You’ve seen in MR, we have 30% higher coverage in IGT and patient monitoring, and we didn’t have it on the slide. But also in Ultrasound, we have more than 20% better coverage. So, the coverage for this year is actually in a very good space. Then, coming to your question on the SRC assumption, you kind of had answered the question a bit. Till we know the outcome of the consent decree, putting a year-by-year guidance becomes a bit premature. So, I think as Roy mentioned at the start, we are assuming a low single-digit growth this year, and then we will come with more clear guidance on the intermittent years as we have clarity around the consent decree.
Ed Ridley-Day: Thank you, Abhijit, for that. And just a quick follow-up on the capital allocation. You highlighted, obviously, some thought around the buyback. Can you confirm whether you’re going to go ahead with that? Or when might we hear some further thoughts on the buyback commitment, obviously, considering the broad cash demand that you have this year?
Abhijit Bhattacharya: Yes. So, the existing buyback, we have, as you know, executed in the — through forward. So, those will get due this year, and we will execute on that. So, there is no change in the commitment there. So that’s basically where we stand on that.
Ed Ridley-Day: Fair enough. Thank you.
Abhijit Bhattacharya: Thanks, Ed.
Operator: Thank you. We will now take our next question. And your next question comes from the line of Robert Davies from Morgan Stanley. Please go ahead. Your line is open.

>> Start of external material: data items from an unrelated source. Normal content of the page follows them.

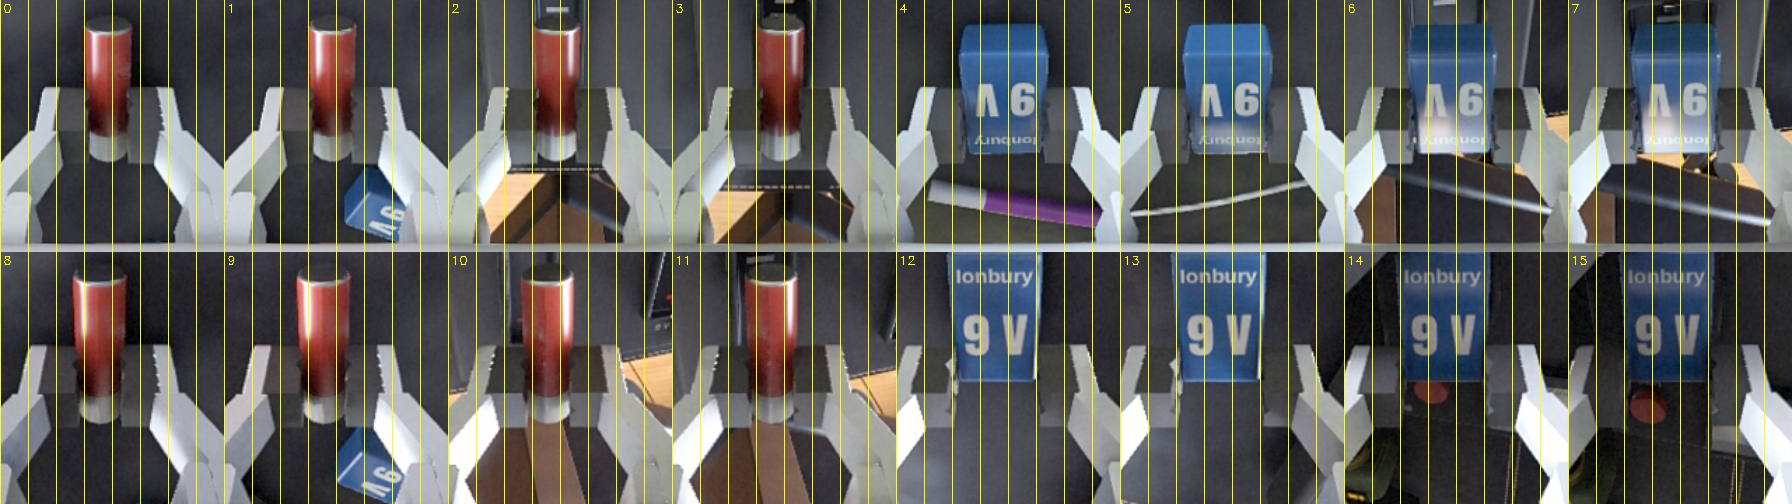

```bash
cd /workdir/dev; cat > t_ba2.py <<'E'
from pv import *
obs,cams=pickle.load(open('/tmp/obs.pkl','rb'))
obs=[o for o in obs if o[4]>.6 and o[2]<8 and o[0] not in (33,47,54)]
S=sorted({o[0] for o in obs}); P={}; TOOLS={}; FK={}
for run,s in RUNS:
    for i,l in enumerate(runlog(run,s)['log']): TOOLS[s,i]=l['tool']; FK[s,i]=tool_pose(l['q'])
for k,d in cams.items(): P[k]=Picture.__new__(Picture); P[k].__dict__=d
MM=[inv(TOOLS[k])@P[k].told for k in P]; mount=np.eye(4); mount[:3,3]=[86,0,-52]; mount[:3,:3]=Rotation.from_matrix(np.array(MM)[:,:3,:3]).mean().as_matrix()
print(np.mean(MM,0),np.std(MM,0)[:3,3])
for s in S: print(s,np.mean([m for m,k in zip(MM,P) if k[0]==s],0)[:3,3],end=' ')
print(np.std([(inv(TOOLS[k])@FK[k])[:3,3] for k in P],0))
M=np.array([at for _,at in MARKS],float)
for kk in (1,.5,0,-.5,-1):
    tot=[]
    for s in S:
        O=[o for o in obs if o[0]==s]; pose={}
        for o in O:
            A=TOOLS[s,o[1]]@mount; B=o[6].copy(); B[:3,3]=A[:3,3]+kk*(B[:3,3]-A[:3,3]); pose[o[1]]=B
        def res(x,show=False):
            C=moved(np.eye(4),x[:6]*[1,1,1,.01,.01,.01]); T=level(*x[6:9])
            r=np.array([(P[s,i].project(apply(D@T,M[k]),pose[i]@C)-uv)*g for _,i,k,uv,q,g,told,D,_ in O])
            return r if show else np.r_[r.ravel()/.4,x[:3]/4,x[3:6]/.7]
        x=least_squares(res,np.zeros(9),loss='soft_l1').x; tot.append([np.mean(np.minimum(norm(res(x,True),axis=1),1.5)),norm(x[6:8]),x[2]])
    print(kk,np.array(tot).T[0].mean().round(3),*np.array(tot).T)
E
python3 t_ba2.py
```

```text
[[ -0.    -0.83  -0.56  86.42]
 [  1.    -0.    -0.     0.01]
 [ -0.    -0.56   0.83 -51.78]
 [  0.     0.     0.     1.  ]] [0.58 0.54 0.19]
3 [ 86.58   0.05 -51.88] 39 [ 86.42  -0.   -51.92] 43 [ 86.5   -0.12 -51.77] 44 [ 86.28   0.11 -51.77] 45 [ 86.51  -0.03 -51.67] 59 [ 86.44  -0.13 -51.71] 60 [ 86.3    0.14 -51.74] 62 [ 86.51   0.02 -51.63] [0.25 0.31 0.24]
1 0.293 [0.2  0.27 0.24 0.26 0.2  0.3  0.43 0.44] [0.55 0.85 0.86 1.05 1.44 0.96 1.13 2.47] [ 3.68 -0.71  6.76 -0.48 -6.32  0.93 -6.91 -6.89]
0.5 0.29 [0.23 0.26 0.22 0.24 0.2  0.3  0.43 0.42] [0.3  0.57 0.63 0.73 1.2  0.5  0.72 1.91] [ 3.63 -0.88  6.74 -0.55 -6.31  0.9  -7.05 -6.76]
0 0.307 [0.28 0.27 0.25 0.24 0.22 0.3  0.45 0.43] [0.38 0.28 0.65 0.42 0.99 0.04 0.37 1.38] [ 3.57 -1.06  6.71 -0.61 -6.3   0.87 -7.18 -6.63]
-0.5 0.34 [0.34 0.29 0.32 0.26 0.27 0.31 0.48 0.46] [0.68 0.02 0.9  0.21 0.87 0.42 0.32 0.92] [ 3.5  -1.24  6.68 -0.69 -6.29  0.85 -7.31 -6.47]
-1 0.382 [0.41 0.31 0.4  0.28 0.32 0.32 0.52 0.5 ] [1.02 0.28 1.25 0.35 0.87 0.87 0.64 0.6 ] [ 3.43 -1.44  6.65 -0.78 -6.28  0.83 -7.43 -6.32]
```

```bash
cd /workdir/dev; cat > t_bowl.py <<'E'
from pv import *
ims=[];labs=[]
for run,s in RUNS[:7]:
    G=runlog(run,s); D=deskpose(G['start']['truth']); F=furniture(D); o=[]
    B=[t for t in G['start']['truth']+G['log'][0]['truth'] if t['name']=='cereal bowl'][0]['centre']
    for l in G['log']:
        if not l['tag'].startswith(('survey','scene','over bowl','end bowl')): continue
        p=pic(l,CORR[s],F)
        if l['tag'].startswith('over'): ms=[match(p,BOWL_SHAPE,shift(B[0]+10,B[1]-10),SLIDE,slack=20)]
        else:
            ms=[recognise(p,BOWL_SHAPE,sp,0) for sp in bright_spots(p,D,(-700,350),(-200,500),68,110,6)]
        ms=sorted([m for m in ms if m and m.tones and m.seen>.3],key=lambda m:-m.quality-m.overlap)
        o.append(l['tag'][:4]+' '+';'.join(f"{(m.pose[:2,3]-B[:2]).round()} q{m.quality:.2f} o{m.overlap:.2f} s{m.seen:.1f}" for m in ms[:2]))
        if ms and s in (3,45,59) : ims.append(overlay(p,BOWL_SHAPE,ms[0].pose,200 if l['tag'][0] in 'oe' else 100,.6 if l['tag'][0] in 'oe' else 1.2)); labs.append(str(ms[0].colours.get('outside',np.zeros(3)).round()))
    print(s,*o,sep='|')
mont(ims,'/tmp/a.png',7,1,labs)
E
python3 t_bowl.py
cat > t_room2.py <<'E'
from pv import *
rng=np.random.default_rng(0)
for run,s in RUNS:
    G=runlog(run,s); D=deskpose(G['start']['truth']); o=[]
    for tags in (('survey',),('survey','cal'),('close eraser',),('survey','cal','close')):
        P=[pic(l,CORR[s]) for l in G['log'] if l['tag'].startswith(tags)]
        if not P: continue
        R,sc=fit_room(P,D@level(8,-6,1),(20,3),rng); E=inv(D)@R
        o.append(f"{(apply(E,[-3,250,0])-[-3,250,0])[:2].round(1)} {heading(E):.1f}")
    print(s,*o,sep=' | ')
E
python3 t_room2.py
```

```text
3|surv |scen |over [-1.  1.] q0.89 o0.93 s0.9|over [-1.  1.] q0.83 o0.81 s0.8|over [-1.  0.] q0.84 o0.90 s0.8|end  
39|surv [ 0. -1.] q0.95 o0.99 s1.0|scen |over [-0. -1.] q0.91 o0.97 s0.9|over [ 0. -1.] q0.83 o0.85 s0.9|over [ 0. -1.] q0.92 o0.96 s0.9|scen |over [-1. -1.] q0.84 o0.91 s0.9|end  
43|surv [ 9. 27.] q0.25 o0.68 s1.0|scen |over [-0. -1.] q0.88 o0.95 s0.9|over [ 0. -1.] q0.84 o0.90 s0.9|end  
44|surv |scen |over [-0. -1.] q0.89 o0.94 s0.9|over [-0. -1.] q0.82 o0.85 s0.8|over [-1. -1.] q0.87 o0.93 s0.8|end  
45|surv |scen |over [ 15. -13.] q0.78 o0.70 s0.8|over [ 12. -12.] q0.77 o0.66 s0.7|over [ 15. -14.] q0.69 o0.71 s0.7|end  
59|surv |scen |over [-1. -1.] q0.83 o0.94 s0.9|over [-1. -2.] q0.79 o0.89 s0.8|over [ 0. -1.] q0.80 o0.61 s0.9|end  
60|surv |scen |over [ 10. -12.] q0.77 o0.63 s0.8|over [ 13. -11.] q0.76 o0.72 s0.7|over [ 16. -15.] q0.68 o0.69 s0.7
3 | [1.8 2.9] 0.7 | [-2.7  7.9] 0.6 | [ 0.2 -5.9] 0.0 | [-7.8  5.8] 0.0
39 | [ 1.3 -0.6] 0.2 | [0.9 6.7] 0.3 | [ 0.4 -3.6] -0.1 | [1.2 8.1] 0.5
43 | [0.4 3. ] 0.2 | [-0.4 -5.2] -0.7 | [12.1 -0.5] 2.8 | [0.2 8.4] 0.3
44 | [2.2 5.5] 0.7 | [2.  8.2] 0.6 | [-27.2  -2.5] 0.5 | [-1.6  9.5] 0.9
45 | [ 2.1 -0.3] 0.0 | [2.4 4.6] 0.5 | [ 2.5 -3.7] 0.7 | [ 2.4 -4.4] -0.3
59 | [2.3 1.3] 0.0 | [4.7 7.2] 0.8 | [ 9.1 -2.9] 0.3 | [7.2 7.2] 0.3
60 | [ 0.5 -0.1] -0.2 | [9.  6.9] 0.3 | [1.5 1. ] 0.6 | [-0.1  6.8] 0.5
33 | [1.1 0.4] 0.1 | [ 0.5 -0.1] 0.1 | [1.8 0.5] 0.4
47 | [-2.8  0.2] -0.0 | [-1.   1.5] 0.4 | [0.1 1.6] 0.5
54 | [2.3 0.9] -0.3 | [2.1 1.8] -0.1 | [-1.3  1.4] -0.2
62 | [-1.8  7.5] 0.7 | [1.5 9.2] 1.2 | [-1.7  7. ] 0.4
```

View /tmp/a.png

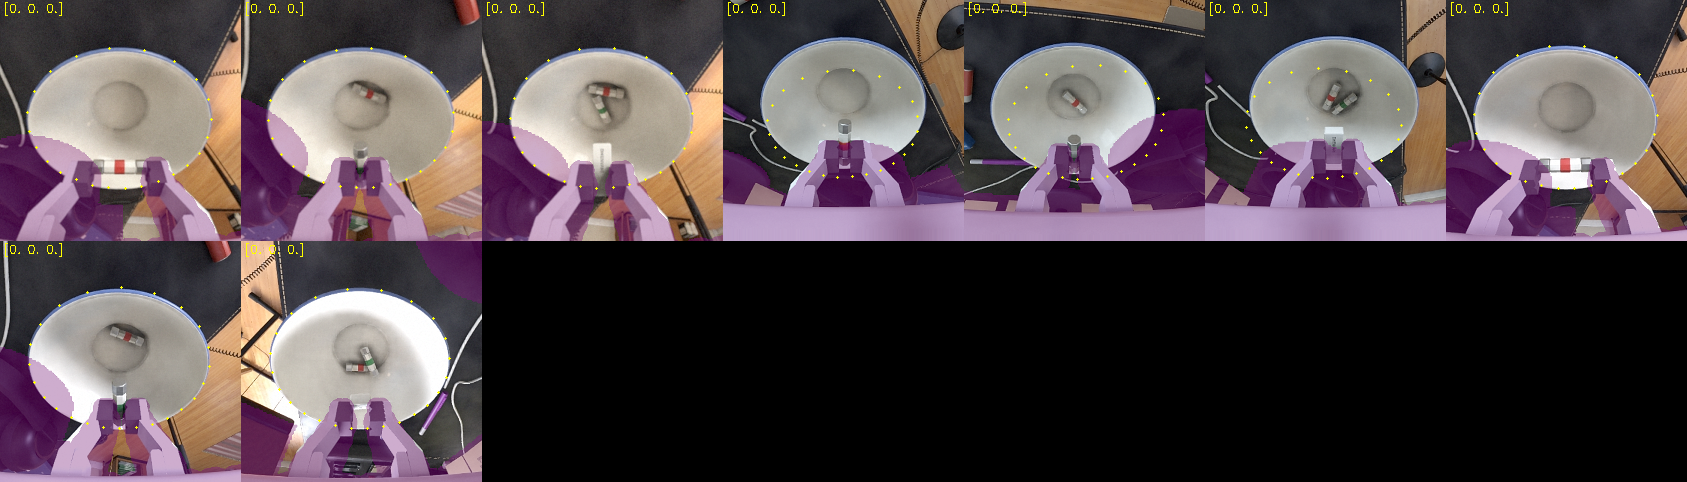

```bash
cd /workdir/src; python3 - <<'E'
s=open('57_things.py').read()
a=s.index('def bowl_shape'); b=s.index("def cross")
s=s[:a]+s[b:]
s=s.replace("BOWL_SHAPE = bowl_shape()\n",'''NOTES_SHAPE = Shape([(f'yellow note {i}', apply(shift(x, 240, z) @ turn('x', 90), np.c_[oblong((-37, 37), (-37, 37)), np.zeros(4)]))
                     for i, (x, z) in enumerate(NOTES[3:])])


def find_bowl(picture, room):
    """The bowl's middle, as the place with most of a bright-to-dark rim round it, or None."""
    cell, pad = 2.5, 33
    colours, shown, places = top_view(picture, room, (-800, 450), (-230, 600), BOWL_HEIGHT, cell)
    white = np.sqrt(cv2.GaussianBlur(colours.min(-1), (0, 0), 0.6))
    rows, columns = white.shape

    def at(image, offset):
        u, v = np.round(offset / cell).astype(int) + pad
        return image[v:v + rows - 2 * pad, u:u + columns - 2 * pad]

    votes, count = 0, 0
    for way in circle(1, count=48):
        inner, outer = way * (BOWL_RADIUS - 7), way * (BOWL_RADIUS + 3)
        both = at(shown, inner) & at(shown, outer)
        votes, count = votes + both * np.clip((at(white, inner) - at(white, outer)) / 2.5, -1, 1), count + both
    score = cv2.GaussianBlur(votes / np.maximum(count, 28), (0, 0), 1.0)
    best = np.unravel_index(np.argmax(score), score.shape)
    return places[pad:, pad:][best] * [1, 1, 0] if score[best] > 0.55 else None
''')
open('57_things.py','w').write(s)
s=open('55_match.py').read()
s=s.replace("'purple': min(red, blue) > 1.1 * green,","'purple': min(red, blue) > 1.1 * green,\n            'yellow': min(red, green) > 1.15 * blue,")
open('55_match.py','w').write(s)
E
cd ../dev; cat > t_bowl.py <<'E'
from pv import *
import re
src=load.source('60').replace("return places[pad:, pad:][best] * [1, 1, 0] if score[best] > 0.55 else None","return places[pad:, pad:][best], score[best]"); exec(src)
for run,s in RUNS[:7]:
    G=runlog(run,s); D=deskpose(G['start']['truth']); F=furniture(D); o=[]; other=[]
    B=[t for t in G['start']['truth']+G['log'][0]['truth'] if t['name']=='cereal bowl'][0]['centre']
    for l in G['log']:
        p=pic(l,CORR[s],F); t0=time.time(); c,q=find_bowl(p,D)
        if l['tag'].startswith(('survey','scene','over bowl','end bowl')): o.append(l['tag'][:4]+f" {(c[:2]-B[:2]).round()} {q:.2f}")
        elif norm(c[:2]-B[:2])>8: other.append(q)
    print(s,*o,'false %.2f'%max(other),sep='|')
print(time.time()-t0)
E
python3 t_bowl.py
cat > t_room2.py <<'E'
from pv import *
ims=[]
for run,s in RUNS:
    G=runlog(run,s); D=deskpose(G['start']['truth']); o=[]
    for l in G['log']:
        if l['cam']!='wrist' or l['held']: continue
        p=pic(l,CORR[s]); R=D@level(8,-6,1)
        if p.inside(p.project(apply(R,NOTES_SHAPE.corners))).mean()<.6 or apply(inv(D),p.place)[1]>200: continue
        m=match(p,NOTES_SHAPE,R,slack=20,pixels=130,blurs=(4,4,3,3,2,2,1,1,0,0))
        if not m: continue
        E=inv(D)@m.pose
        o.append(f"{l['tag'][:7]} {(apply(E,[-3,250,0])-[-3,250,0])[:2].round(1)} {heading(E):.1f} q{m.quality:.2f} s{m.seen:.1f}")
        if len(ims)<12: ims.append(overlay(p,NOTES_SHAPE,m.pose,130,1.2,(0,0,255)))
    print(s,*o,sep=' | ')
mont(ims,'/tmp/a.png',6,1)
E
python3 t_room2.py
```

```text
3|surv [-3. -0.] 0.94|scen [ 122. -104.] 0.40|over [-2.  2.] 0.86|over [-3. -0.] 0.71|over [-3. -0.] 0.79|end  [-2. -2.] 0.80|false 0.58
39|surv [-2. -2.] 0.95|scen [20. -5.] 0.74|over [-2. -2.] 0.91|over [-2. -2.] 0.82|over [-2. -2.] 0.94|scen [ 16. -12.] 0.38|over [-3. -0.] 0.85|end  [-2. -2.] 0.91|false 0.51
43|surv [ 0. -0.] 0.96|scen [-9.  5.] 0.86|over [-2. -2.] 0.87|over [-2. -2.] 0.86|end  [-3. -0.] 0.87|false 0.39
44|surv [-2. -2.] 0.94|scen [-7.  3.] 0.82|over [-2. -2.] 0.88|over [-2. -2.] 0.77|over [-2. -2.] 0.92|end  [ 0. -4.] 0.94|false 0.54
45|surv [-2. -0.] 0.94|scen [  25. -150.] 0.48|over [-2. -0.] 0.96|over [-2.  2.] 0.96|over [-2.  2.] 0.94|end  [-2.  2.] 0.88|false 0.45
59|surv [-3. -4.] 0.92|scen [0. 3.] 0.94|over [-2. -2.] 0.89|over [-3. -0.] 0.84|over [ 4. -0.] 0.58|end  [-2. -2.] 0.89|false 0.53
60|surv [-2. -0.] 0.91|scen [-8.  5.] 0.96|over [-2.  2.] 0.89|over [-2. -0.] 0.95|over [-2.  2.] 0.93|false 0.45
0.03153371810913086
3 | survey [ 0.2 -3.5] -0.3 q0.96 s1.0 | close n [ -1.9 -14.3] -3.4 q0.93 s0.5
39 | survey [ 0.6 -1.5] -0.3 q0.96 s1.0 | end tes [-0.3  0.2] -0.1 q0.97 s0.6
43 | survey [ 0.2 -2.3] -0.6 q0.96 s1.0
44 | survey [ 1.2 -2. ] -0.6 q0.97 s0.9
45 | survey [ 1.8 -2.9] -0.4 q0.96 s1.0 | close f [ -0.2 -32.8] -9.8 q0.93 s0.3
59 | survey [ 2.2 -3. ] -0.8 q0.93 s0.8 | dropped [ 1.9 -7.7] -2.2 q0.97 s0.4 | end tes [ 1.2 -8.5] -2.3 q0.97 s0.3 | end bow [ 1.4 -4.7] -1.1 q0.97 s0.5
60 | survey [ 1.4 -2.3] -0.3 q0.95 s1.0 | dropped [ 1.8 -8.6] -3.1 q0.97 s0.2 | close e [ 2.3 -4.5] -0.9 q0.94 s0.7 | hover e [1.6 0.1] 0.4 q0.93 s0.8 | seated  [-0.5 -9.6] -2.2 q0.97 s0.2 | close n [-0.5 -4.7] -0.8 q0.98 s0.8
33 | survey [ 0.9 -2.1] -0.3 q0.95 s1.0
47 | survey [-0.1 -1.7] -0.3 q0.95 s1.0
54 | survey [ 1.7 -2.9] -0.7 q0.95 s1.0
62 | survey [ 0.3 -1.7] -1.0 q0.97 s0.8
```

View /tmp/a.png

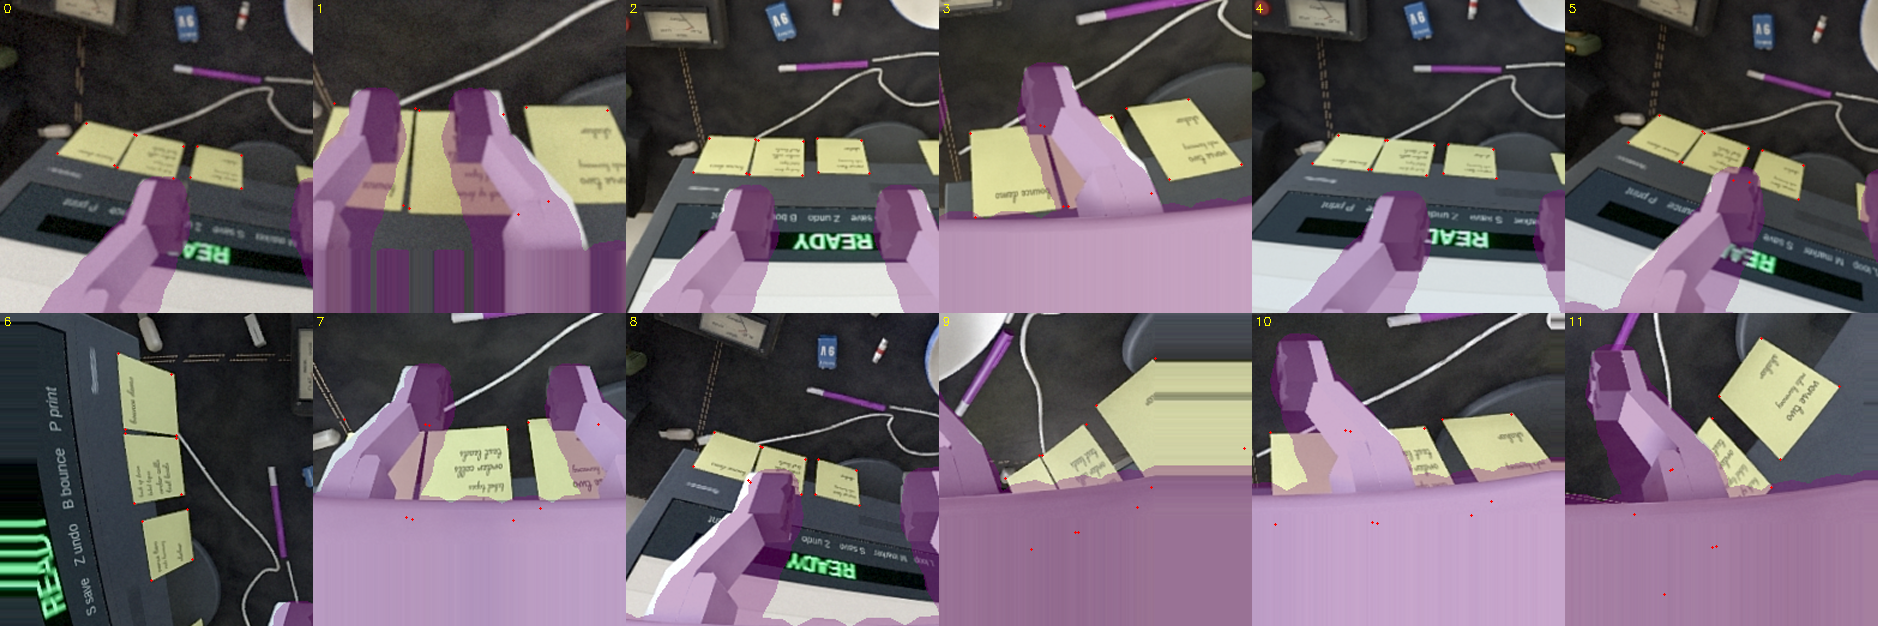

Robert Davies: Yes. Thanks for taking my questions. My first one was just on, I think, your bridge you had for 2022 to 2025. So, you had in amongst — I think it was pricing mix in COGS of 4% to 5% increase. Just be curious there, how much of that is underpinned by what you can see in your current order backlog versus what you’re intending to put through effectively in your book-to-bill part of your business? And then, my second question was just around the Personal Health, just around the consumer outlook there. But just curious in terms of what you’re seeing in — I know you mentioned sort of more difficult comp moving into the first quarter, but just on an underlying basis, just be curious to see how customer behavior is sort of feeding into growth trends there through the early part of the year.
And then, on the last one, was just around the sort of post 2025 outlook. So, you put sort of mid- to high-teens. In simple terms, how do you get there? I mean that’s obviously well above anything Philips has done before. And I think probably, if anything, the margin targets have always been a bit more stretched than the growth targets for Philips. What would need to change really between now and ’25 to turn this into a mid- to high-teens margin business? Thank you.
Abhijit Bhattacharya: Should I start with the first one, then you…
Roy Jakobs: Yes.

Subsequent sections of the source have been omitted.